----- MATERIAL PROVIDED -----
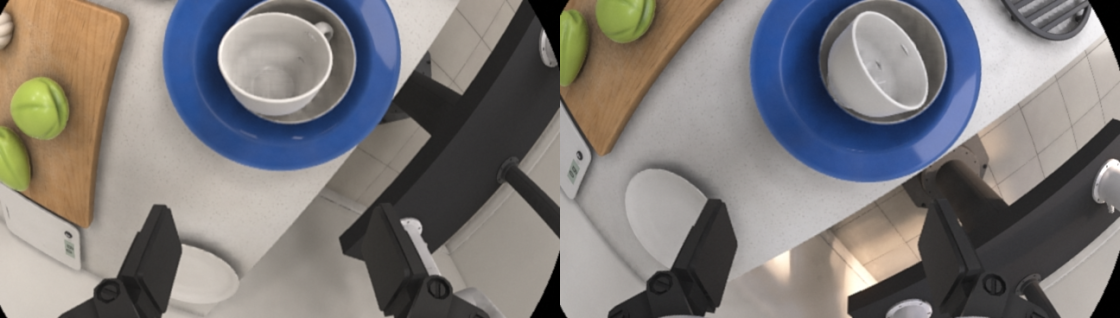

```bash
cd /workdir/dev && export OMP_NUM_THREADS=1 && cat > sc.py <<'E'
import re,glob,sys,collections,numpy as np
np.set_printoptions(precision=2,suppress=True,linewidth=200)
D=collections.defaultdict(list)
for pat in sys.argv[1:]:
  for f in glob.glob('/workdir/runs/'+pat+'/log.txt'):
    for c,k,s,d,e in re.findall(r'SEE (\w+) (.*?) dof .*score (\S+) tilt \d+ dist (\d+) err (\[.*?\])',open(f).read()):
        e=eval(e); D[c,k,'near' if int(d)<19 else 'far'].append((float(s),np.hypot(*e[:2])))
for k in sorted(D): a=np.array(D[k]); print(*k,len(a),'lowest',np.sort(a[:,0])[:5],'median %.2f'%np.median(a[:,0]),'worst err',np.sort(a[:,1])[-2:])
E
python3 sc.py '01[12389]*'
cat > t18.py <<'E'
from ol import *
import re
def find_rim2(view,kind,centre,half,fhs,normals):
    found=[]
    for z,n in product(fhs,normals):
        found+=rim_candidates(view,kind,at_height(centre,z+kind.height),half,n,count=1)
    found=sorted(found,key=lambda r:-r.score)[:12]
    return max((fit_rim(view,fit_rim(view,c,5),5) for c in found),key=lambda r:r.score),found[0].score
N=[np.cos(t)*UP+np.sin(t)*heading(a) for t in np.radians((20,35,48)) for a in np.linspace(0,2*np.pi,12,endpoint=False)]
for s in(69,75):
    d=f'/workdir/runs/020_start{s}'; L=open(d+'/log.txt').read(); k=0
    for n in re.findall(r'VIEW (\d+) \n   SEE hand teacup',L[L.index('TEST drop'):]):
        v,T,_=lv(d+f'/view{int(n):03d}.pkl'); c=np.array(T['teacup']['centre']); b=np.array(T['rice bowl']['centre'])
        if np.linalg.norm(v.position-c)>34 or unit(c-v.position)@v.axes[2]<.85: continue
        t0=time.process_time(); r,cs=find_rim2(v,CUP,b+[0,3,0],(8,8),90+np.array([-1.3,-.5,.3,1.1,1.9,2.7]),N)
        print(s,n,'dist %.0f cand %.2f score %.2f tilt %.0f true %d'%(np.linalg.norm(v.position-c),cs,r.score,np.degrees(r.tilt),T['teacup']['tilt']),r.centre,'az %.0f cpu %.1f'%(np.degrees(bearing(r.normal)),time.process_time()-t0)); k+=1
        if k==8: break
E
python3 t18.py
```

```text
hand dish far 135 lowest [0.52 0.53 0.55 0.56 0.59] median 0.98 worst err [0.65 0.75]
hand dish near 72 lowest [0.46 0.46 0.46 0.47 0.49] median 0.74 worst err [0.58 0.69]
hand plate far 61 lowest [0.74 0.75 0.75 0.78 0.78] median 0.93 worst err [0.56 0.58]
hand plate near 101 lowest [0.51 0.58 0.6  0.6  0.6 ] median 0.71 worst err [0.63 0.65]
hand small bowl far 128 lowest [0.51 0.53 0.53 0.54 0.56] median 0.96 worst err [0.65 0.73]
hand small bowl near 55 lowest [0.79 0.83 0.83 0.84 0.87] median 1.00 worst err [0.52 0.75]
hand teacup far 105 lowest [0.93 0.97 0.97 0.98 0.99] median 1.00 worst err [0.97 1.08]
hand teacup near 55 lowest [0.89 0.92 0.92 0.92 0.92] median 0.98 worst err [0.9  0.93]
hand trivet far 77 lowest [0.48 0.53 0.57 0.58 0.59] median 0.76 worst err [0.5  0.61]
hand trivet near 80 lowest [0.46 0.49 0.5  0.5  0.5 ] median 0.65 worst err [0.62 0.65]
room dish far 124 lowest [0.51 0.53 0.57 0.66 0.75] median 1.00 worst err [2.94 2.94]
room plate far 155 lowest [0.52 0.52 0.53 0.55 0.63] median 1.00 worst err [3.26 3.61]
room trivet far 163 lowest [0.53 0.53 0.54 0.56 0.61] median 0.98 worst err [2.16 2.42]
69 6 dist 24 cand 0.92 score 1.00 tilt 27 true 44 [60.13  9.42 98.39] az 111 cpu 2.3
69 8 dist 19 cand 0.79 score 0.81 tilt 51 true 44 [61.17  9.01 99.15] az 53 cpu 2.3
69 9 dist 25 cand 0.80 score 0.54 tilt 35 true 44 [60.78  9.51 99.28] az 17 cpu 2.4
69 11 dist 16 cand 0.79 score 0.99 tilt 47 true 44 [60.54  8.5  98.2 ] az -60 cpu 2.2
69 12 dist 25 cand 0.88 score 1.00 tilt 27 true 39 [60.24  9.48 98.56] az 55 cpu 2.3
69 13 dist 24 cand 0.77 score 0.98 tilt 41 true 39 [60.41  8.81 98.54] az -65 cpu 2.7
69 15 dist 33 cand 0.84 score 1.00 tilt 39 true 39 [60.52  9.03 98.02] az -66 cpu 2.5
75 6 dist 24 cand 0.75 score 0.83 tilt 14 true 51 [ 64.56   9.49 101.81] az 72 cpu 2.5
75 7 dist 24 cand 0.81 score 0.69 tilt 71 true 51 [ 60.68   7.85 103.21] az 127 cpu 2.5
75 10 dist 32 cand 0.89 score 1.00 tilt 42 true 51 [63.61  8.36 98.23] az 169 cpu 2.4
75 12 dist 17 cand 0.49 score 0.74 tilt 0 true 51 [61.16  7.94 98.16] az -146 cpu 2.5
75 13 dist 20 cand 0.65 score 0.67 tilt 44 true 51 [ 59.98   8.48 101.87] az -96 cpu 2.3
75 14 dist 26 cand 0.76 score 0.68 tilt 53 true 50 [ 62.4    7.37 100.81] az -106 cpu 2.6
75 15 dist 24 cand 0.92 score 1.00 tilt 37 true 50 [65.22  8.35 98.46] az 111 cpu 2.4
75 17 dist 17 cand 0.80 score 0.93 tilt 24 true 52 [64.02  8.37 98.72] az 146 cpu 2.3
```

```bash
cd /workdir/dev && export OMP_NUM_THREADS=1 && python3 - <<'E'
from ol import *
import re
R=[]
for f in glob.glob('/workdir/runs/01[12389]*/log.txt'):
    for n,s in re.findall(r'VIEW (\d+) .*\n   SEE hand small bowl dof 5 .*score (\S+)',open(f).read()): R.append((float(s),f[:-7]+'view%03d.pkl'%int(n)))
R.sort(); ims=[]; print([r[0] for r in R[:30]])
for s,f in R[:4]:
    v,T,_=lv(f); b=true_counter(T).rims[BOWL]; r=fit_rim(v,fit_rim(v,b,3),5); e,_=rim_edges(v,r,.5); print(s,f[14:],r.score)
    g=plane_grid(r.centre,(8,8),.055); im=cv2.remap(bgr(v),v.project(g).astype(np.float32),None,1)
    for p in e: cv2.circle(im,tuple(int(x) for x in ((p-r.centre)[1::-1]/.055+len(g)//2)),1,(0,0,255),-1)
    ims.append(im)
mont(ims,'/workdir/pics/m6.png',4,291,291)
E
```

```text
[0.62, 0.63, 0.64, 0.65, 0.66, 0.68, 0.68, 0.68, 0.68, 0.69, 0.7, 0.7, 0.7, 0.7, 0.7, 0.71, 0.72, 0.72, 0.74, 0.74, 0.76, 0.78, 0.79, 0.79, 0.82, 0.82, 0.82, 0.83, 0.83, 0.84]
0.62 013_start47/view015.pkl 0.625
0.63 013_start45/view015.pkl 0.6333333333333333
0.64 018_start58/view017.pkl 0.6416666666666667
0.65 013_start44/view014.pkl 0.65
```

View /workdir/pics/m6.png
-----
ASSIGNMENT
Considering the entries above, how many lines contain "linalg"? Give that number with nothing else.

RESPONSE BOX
2